Suggested Posthypnotic Amnesia in Four Diagnostic Groups of Hospitalized Psychiatric Patients

Abstract
We studied the parameters of suggested posthypnotic amnesia (initial deficit in recall, reversibility, and temporal disorganization of the initial material partially recalled during amnesia) in 132 psychiatric inpatients with DSM-III diagnoses of schizophrenia (N = 25), eating disorders (N = 77), alcoholism (N = 12), and major affective disorder (depression) (N = 18). We compared the findings on these patients with normal student control groups on the Stanford Hypnotic Susceptibility Scale (SHSS:C) posthypnotic suggestion item. In general, the small patient subgroups showed posthypnotic amnesia on each of these criteria in similar fashion to normal student populations.

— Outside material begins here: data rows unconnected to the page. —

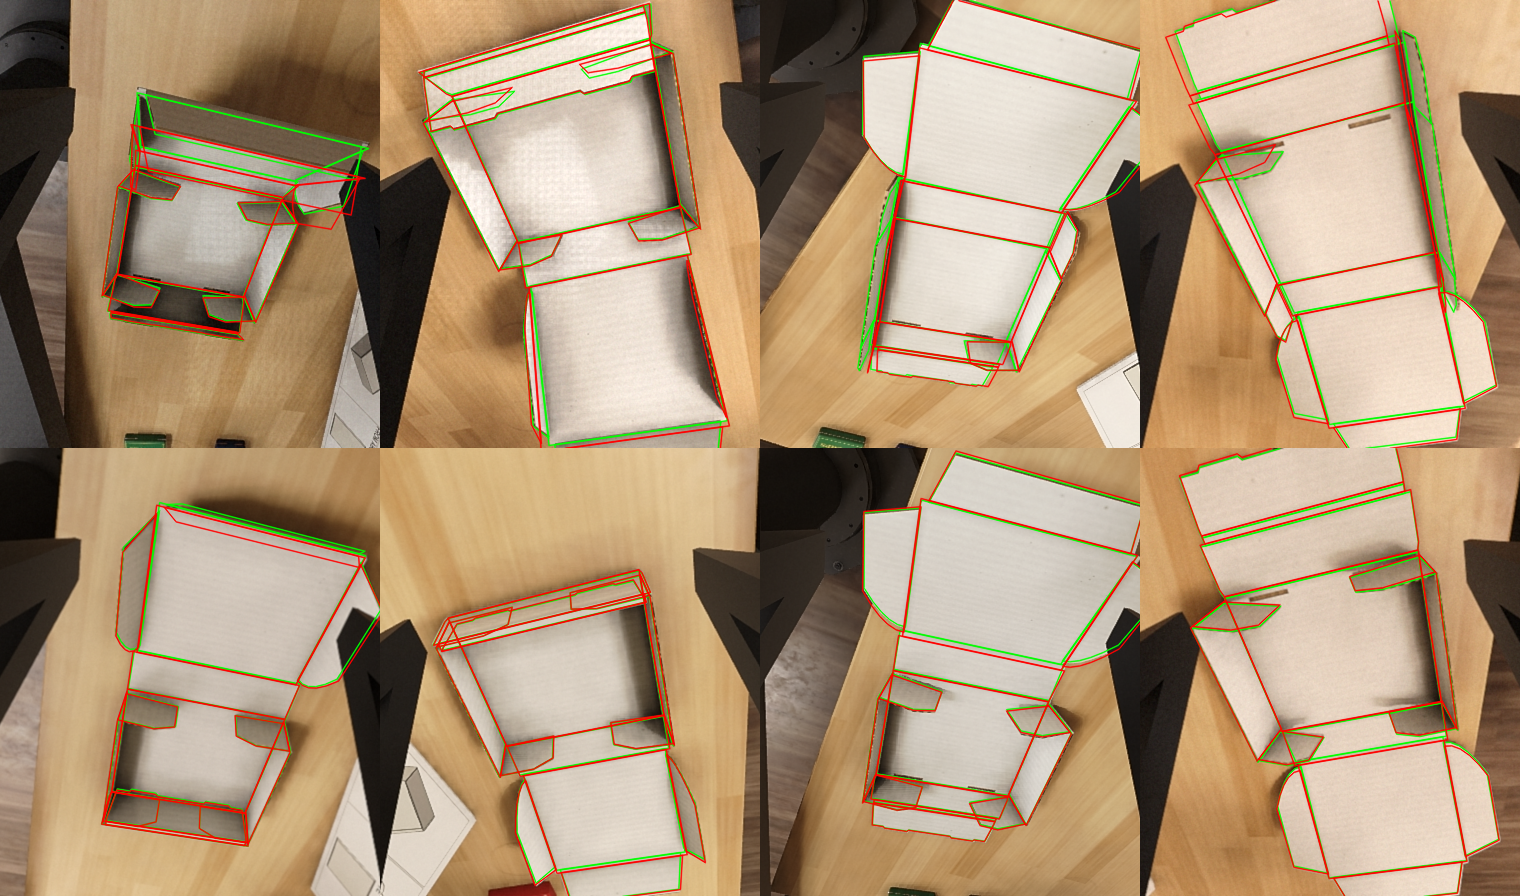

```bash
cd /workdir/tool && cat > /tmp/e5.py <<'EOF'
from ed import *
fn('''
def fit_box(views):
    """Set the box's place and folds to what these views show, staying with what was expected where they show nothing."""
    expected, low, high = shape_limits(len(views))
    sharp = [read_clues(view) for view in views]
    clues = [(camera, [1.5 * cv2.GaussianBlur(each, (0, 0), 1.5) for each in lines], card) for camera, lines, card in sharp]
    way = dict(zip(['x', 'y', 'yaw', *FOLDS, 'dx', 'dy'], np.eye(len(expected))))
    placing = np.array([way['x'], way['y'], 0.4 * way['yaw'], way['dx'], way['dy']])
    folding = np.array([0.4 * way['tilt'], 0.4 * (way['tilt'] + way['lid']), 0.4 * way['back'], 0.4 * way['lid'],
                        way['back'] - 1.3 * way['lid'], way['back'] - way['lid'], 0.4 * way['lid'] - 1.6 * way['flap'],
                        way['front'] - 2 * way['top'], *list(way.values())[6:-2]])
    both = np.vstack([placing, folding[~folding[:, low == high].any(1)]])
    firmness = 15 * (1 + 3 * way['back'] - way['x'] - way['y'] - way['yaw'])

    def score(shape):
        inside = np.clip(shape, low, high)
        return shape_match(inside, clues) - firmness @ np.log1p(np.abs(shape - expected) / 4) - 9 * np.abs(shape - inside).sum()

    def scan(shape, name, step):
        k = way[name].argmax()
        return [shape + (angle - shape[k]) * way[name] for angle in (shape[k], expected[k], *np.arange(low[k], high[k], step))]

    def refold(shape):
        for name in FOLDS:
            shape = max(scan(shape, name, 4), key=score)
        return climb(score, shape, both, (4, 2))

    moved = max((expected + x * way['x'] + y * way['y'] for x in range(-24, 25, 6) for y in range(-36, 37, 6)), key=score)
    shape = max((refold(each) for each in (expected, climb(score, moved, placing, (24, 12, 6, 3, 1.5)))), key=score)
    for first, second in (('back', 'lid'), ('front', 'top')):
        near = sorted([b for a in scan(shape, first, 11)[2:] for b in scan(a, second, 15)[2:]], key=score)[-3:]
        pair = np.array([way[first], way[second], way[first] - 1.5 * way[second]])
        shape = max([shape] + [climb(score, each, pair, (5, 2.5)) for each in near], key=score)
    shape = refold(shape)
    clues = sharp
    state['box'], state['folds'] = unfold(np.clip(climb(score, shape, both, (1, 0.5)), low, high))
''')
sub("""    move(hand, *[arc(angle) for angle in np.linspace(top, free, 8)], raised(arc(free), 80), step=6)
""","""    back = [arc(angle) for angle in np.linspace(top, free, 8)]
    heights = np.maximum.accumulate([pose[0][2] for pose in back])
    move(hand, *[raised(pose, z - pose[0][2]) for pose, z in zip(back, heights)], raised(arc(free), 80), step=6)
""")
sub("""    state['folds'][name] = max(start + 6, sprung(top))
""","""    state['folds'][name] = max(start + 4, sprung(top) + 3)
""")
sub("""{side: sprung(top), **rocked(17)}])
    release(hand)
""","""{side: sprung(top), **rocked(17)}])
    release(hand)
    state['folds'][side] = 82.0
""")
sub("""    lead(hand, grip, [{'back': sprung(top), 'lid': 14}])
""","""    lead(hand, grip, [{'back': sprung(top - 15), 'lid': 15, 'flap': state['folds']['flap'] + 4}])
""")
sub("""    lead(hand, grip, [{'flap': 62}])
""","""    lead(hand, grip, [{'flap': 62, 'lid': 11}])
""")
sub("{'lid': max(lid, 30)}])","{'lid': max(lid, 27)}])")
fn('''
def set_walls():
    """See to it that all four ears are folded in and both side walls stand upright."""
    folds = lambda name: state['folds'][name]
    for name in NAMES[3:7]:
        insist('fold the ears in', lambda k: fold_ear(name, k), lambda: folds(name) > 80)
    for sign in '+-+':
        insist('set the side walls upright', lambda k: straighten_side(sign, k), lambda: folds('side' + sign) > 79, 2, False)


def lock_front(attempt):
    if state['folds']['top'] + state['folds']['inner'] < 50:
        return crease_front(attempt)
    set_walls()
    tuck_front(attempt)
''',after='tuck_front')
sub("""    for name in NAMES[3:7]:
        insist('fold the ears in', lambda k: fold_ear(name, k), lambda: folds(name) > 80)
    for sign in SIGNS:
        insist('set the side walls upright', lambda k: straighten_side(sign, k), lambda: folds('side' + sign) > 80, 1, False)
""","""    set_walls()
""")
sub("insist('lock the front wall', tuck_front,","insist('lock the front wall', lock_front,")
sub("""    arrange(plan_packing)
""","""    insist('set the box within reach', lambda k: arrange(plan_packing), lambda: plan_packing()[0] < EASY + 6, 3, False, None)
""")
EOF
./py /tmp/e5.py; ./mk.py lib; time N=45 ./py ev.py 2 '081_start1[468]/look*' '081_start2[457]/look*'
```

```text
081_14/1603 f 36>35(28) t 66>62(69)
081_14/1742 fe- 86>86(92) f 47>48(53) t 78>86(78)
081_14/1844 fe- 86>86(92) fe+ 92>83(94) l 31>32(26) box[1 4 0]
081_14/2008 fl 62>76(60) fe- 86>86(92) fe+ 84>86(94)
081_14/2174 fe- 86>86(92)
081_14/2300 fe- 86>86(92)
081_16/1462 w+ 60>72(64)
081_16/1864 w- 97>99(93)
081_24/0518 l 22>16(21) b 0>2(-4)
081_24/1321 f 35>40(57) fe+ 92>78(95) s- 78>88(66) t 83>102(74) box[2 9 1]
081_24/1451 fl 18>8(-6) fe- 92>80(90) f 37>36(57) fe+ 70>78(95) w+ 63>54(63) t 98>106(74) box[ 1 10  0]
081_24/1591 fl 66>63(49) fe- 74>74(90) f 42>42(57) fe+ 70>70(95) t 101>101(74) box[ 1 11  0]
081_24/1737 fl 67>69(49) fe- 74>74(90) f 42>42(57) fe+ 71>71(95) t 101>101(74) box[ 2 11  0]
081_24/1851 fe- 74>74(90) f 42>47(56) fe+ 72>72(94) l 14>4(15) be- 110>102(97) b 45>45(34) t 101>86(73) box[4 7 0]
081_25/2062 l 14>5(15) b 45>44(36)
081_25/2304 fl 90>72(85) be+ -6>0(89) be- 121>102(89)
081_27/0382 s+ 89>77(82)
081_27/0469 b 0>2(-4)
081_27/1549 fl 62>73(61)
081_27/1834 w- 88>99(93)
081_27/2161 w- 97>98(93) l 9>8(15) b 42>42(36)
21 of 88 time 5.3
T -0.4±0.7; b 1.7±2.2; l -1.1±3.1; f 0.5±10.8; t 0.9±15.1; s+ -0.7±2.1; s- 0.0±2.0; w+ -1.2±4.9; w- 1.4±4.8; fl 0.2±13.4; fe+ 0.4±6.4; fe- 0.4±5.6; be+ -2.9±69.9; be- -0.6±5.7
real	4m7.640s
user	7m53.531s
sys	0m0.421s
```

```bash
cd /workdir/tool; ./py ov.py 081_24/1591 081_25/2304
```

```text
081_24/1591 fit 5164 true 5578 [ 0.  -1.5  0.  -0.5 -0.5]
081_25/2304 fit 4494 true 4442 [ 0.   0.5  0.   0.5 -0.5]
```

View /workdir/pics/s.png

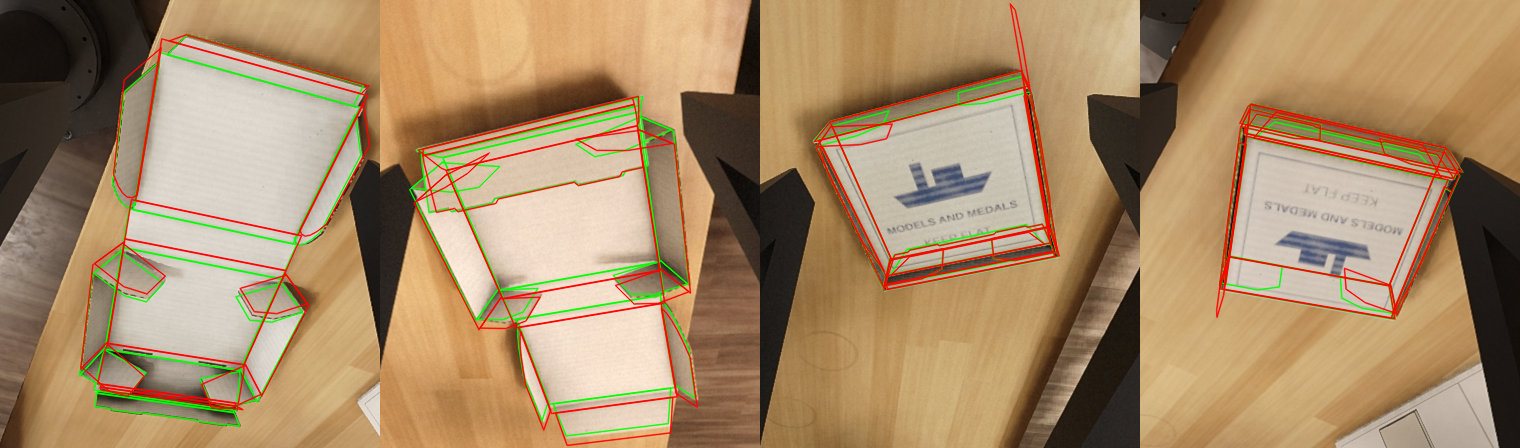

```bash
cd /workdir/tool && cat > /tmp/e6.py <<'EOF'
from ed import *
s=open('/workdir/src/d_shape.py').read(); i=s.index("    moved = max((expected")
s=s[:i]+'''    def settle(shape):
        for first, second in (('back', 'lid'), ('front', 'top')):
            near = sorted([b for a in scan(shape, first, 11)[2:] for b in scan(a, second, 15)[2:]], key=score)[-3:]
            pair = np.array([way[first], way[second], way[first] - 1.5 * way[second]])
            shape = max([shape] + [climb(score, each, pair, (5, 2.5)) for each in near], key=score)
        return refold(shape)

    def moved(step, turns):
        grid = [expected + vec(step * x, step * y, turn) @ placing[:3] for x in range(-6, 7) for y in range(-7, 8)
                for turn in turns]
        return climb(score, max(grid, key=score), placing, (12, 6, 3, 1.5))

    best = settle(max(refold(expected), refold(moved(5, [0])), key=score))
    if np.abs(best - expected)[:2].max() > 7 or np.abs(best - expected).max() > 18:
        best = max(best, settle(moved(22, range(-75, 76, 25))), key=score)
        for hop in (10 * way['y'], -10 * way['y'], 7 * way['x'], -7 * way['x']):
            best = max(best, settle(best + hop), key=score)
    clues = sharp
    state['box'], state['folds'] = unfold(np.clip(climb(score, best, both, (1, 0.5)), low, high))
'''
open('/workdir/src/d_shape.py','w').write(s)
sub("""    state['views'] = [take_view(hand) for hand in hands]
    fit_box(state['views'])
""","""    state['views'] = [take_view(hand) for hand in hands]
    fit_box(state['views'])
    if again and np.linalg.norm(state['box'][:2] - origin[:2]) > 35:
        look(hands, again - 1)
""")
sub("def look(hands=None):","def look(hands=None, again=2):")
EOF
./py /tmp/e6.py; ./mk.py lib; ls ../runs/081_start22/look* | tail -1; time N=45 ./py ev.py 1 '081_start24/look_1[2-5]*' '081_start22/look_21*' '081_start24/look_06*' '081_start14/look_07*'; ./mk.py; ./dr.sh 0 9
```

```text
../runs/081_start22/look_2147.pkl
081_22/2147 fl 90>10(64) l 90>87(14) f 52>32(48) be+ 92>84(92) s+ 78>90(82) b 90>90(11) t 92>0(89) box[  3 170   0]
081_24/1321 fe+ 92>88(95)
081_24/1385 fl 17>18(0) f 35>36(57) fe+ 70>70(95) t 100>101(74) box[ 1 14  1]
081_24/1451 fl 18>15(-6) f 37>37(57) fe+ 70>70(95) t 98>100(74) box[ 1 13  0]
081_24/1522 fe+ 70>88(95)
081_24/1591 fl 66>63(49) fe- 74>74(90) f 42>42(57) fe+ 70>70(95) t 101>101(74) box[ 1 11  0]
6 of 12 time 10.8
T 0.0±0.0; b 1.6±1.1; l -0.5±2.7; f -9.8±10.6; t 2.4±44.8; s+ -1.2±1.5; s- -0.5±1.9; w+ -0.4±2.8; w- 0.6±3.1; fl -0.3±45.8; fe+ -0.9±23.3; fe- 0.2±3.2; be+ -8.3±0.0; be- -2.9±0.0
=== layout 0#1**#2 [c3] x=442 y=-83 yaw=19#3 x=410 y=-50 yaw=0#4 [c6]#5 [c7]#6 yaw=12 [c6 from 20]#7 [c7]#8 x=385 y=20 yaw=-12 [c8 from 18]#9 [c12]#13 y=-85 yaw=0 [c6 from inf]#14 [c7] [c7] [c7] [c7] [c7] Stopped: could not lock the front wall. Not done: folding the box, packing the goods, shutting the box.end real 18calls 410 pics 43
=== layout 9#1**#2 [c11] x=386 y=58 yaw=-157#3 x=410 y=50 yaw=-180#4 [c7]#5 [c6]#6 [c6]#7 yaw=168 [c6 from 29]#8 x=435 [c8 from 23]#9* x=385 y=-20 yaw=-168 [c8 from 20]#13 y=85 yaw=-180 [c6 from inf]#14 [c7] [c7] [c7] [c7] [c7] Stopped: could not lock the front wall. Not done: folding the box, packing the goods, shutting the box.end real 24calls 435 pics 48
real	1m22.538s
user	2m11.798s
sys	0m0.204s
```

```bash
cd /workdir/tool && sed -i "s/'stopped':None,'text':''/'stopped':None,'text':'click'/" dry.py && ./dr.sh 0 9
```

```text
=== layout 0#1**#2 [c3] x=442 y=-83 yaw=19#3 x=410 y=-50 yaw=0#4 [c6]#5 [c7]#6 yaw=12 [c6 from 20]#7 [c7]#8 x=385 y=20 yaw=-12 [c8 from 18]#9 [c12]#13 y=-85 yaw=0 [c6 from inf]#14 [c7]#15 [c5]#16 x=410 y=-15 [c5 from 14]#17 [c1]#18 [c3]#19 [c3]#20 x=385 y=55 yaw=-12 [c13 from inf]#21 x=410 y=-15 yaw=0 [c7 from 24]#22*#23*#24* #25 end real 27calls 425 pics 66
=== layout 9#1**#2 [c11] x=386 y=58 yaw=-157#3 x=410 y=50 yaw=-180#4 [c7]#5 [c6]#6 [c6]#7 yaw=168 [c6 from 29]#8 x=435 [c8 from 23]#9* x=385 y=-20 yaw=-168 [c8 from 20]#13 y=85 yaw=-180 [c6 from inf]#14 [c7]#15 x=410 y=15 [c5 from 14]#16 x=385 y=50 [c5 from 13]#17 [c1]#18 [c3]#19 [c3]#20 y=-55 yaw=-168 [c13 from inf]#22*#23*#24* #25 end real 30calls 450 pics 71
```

Highly hypnotizable patients were more likely to recall their hypnotic experiences in a more random order than the temporally more accurate sequence shown by low-hypnotizable subjects. Schizophrenic patients initially recalled fewer of their hypnotic experiences (indicating some cognitive deficit), and eating disorder patients initially recalled more of their experiences than other patient groups or normal subjects. Nevertheless, all patient subgroups showed significant additional recall after the reversibility cue. The results support the robustness of posthypnotic amnesia in psychiatric patients.